Ten new therapies are backed for approval in Europe

by | 28th Jun 2015 | News

Regulatory advisors in Europe have backed the approval of 10 new treatments, including two enzyme replacement therapies for rare diseases, cancer drugs, generics and ‘hybrid’ medicines.

Regulatory advisors in Europe have backed the approval of 10 new treatments, including two enzyme replacement therapies for rare diseases, cancer drugs, generics and ‘hybrid’ medicines.

Among this month’s batch of Committee for Medicinal Products for Human Use recommendations is Alexion’s Strensiq (asfotase alfa), the first therapy for hypophosphatasiais – a rare inherited metabolic disorder affecting the bones – in patients who have developed the disease in childhood.

Strensiq, which has also been designated orphan drug status, is being backed under ‘exceptional circumstances’ because safety and efficacy data are still limited due to the extreme rarity of the disease. Therefore, the CHMP has requested that further data be collected and submitted following authorisation.

Synageva BioPharma, which was acquired by Alexion last month, saw its enzyme replacement therapy Kanuma (sebelipase alfa) win favour as a treatment of lysosomal acid lipase deficiency, a rare and life-threatening genetic disease that can cause multiple organ damage. There is currently no approved therapy for this condition.

A marketing authorisation was also recommended for Novartis’ Farydak (panobinostat) for the treatment of relapsed and/or refractory multiple myeloma.

The drug, which also carries orphan designation, is the first cancer medicine to target enzymes known as histone deacetylases. Clinical trials showed that adding Farydak to Janssen’s Velcade (bortezomib) and dexamethasone slowed disease progression in patients with relapsed and/or refractory multiple myeloma who have received at least two prior standard therapies.

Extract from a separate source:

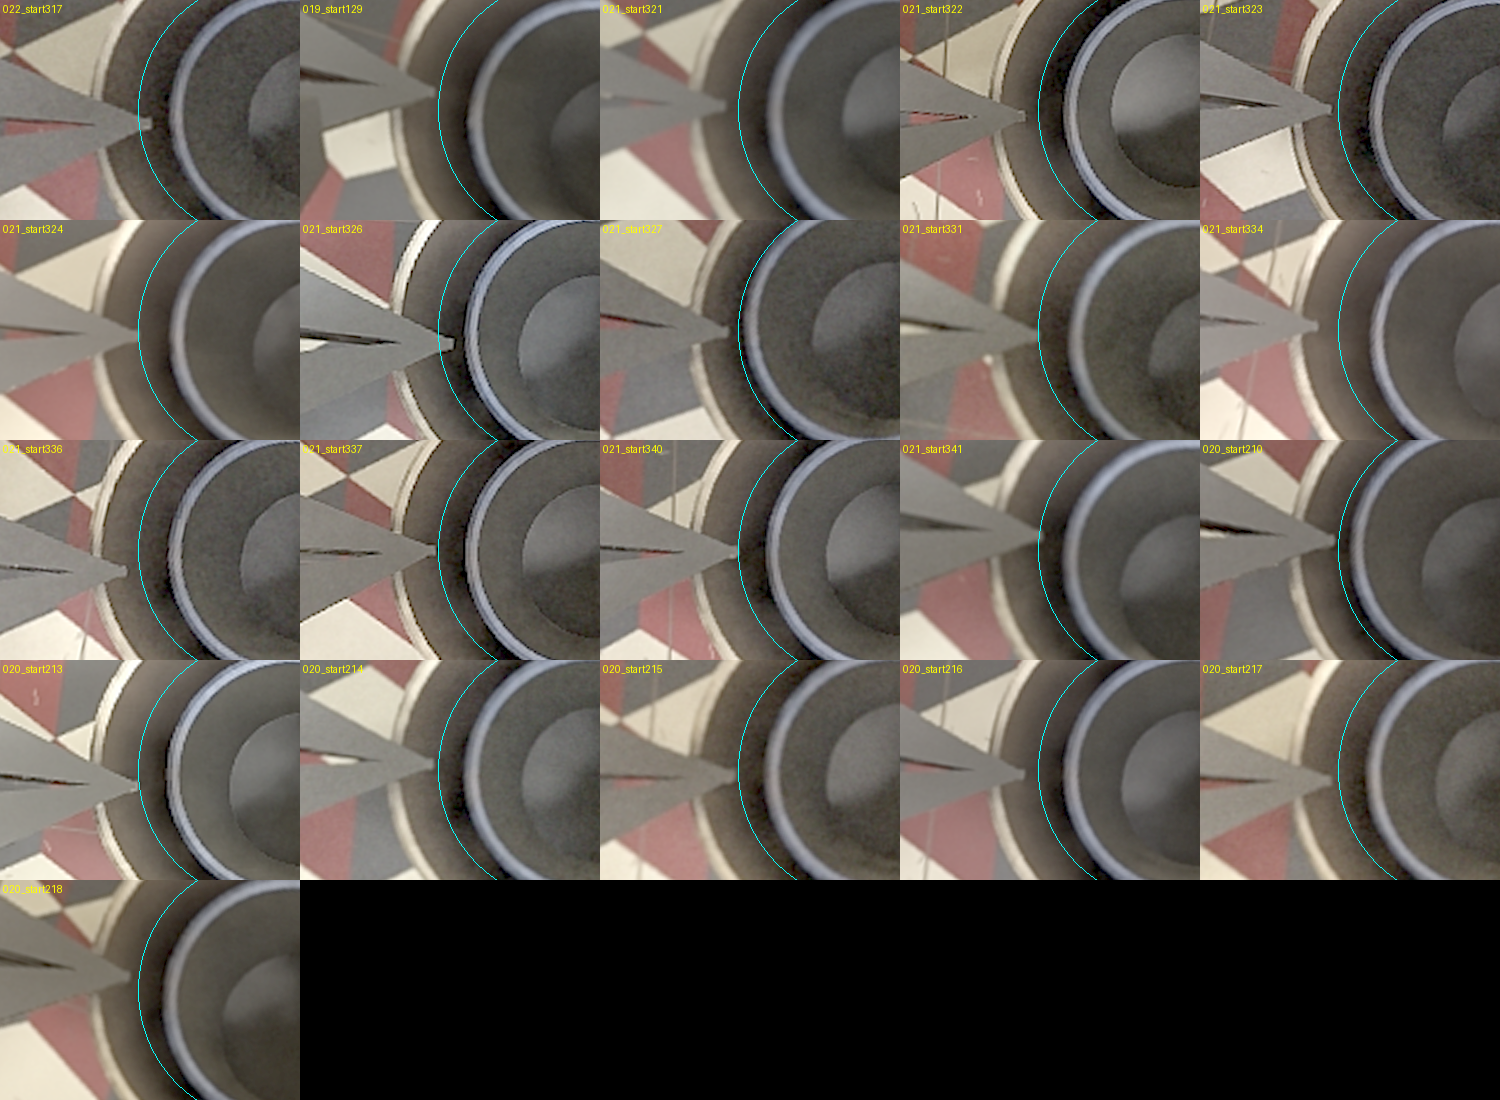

Elsewhere, Novartis’ Odomzo (sonidegib) picked up a positive opinion for basal cell carcinoma, while CSL Behring’s Respreeza (human alpha1-proteinase inhibitor) was put forward as a therapy for alpha1-proteinase inhibitor deficiency.

From the generic field, the CHMP supported approval of: Hospira’s Docetaxel Hospira UK (docetaxel) for breast cancer, non-small cell lung cancer, prostate cancer, gastric adenocarcinoma, and head and neck cancer; Zentiva’s Duloxetine Zentiva (duloxetine) for major depressive disorder, diabetic peripheral neuropathic pain and generalised anxiety disorder; and Accord Healthcare’s Pregabalin Accord (pregabalin) for the treatment of epilepsy and generalised anxiety disorder.

Two ‘hybrid’ medicines (when authorisation depends partly on test results with the reference medicine and partly on new data from clinical trials) received positive opinions from the Committee: Sandoz’ Aripiprazole Sandoz (aripiprazole) for the treatment of schizophrenia and the prevention and treatment of manic episodes in bipolar 1 disorder, and Santhera’s Raxone (idebenone) for the treatment of visual impairment in patients with Leber’s hereditary optic neuropathy.

On the downside, the Committee rejected Cytonet’s Heparesc (human heterologous liver cells) as a treatment for certain urea cycle disorders, because concerns on the design and conduct of the studies cast doubt on data, it said.